Use Cases and Examples
Make any IDE Agentic with Qodo Command
You can turn any IDE into an agentic development environment using the terminal-based Qodo Command. Here's how:
Open your IDE of choice (e.g., Visual Studio, Eclipse).
Open the integrated terminal within the IDE.
Start Qodo Command by running:
qodo
This launches the CLI in standard terminal mode.
For a more interactive experience, run the CLI with the UI flag:
qodo --ui
This provides a richer interface for interacting with the agent.
With these steps, your IDE becomes an agentic workspace, enabling seamless collaboration with Qodo's capabilities right from your development environment.
Qodo Aware: Remote Codebase Intelligence
Qodo Aware can help you better understand your company's code and answer more complex questions about your projects.
Using Retrieval-Augmented Generation (RAG), a technique that combines retrieval-based methods with generative models to enhance the quality and relevance of generated content, Qodo Aware can understand your company's codebase better, gain deeper context about your projects and answer more complicated or specific questions.
For more information on Qodo Aware, contact Qodo support.
Leverage Qodo Merge: Review and Implement AI Suggestions from Your Terminal
Qodo Command utilizes Qodo Merge suggestions to bring AI-powered code suggestions directly to your terminal. Review, implement, and manage Qodo Merge suggestions without leaving your development environment.

Built-in Agents
Add Qodo's ready-to-use agents to your CLI, designed to support a wide range of developer workflows out of the box:
Increase Test Coverage: Automated Test Coverage Agent
Automated test coverage bot for GitHub PRs - analyzes changes, generates meaningful passing tests, and creates follow-up PRs.
This agent is a GitHub Workflow that invokes the Qodo Command Action with a custom agent.

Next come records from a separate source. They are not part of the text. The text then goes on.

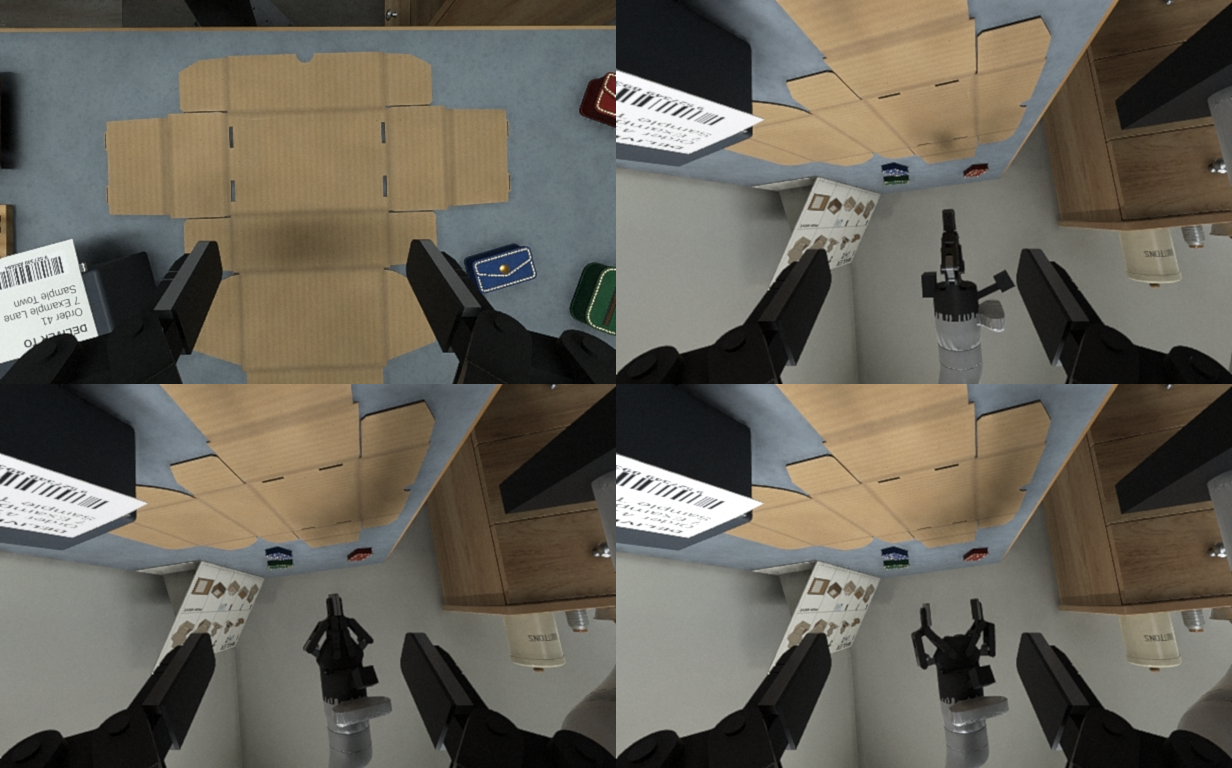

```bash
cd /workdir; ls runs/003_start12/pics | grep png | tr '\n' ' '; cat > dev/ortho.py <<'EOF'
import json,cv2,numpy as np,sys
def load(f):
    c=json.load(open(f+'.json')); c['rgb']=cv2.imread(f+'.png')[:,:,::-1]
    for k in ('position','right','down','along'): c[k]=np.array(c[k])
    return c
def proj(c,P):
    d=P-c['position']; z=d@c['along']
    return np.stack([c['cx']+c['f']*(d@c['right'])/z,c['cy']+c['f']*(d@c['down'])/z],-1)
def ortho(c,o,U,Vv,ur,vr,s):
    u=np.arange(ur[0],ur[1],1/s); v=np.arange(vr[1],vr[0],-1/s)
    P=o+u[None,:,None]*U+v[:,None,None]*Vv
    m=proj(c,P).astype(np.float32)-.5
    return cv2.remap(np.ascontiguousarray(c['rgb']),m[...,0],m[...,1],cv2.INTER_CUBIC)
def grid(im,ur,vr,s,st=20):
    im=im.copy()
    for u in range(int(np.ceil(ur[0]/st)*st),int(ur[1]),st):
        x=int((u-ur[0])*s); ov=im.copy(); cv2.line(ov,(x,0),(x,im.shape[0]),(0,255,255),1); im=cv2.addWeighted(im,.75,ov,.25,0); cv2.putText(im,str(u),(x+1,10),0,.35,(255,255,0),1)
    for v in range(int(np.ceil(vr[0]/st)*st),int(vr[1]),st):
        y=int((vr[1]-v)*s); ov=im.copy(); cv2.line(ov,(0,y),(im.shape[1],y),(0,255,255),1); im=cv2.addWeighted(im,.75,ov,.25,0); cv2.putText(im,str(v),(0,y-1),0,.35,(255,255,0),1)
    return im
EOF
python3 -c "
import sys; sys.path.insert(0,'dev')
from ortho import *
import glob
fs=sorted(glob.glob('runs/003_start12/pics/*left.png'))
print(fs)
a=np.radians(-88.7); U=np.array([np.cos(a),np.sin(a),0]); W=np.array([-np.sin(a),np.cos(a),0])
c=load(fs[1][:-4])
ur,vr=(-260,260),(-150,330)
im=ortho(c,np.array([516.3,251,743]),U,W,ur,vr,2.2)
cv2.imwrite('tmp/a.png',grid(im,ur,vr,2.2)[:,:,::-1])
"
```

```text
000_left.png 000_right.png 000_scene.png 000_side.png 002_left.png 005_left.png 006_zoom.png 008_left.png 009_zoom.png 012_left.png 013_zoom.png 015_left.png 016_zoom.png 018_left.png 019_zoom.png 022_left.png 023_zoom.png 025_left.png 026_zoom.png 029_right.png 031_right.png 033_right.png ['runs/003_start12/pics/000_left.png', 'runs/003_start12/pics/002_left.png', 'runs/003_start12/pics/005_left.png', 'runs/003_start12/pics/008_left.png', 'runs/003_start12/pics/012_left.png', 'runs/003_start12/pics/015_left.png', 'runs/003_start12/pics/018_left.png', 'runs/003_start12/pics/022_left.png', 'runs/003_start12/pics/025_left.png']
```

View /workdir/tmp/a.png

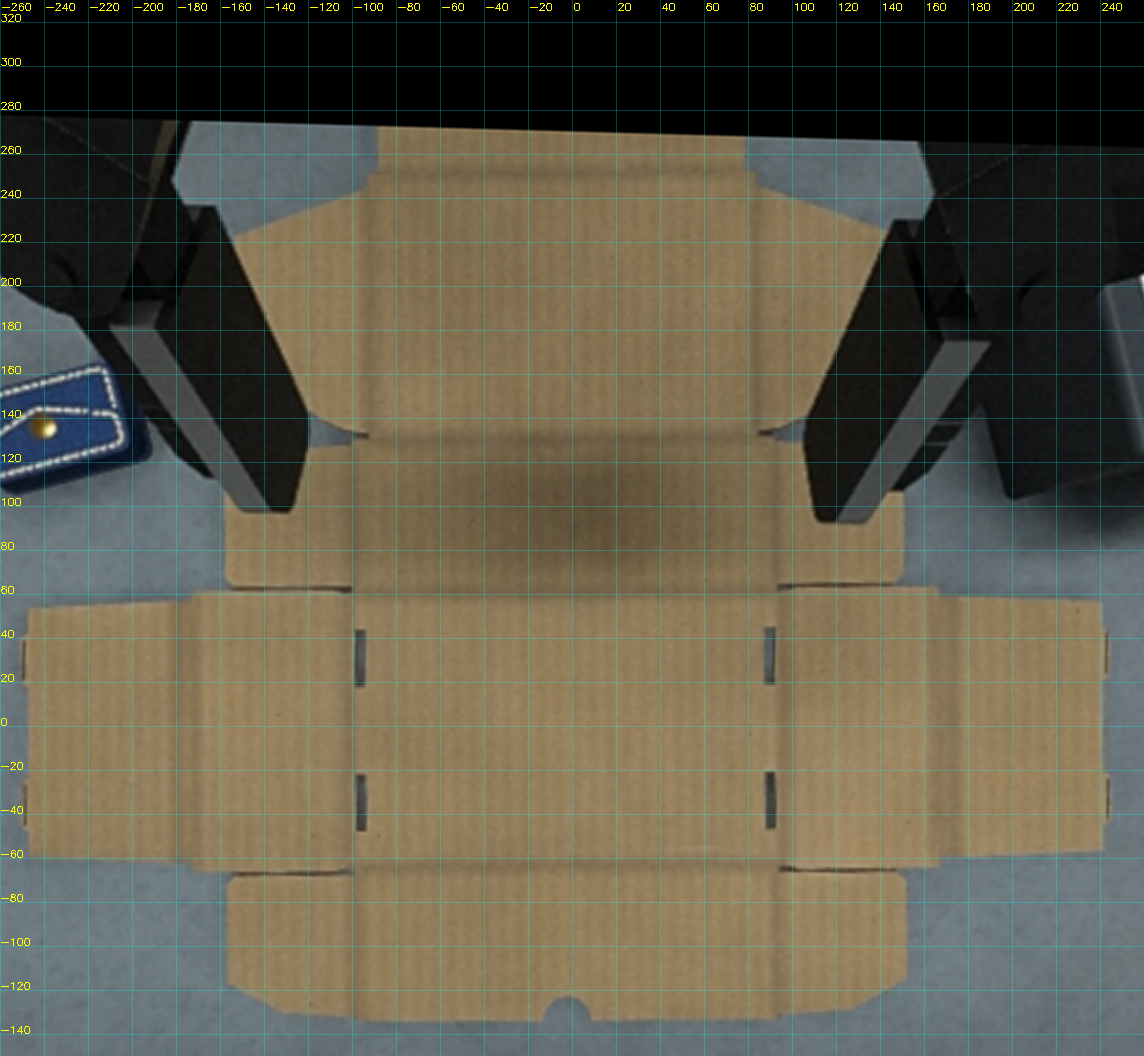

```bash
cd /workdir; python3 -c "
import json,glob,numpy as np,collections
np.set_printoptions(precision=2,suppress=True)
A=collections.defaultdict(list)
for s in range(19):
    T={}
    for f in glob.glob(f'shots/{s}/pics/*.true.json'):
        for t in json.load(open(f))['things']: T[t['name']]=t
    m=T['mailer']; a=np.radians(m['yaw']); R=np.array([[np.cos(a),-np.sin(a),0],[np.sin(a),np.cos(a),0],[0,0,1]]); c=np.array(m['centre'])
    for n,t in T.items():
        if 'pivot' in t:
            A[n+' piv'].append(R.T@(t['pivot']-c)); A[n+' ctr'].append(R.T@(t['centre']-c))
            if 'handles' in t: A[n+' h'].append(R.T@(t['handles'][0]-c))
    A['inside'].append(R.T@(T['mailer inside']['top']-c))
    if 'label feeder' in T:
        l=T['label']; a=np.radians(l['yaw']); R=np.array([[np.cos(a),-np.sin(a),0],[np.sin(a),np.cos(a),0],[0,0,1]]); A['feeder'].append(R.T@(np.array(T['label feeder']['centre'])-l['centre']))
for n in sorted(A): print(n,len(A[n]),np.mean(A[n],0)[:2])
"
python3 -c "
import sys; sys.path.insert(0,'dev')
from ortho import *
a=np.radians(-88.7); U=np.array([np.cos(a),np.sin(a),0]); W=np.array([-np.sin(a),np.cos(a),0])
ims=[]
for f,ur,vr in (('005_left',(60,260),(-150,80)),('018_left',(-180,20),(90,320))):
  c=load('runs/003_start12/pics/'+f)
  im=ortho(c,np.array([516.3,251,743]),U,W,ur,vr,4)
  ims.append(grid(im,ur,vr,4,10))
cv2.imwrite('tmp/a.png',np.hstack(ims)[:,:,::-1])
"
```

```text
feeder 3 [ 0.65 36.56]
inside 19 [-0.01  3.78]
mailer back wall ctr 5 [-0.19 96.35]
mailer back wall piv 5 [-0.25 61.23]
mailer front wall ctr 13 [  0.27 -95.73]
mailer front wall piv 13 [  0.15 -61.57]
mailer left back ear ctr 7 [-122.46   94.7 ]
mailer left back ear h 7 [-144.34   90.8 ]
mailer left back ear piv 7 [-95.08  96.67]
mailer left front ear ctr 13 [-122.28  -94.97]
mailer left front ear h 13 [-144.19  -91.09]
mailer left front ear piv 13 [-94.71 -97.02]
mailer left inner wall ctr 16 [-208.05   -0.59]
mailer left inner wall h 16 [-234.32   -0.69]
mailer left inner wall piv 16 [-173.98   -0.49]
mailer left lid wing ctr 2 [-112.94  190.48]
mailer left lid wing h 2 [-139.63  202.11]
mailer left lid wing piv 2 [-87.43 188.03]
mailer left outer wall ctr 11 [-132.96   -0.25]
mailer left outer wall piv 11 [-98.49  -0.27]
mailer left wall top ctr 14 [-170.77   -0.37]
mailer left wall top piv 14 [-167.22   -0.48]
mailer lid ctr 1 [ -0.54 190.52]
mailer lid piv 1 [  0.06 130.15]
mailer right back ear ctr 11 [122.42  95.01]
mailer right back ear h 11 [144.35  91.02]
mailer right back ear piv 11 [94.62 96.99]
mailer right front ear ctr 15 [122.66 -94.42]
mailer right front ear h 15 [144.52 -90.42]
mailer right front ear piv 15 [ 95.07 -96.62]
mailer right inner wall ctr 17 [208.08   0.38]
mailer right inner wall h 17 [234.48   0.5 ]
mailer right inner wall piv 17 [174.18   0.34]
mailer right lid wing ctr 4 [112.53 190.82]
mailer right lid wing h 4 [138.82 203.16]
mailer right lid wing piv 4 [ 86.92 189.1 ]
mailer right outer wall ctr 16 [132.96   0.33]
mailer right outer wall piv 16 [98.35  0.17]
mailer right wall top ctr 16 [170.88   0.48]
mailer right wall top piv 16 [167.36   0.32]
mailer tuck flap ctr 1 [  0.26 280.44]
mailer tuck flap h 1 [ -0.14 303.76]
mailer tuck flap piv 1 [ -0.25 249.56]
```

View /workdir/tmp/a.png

What does the Test Coverage Agent do?
The workflow is triggered when a
qodo-cover
label is added to an open PRIt uses the qodo-cover prompt to:
Analyze which changed files need test coverage
Generate appropriate tests for uncovered code
Create a follow-up PR with the new tests targeting the original PR branch
Targets a desired coverage threshold of 80%
You get high-quality test coverage with almost no manual work. Instead of spending hours writing boilerplate tests, the agent creates them for you and sends a clean PR ready to review and merge.
Documentation Agent
Release notes are often skipped or written last minute, leading to incomplete or unclear changelogs. This agent automates the process by generating release notes from your Git history.
# .github/workflows/qodo-release-notes.yml
name: Release Notes Generator
on:
workflow_dispatch:
inputs:
target_tag:
description: "Generate notes up to (and including) this tag; blank = HEAD"
required: false
permissions:
contents: write
pull-requests: write
issues: read
id-token: write
jobs:
release_notes:
runs-on: ubuntu-latest
steps:
- uses: actions/checkout@v4
- name: Qodo release-notes agent
uses: qodo-ai/qodo-gen-cli@v1
with:
prompt: qodo-release-notes
# agentfile: "${{ github.workspace }}/agent.toml"
key-value-pairs: |
target_tag=${{ github.event.inputs.target_tag }}
notes_file=RELEASE_NOTES.md
env:
QODO_API_KEY: ${{ secrets.QODO_API_KEY }}
GITHUB_TOKEN: ${{ secrets.GITHUB_TOKEN }}
What does the Documentation Agent do?
It defines a manually-dispatched bot that generates release notes for a given PR tag.
The bot analyzes all commits, PRs and issues since the last release, and create a new PR that updates the release notes file with the new release notes.
You can configure this agent in the agent configuration.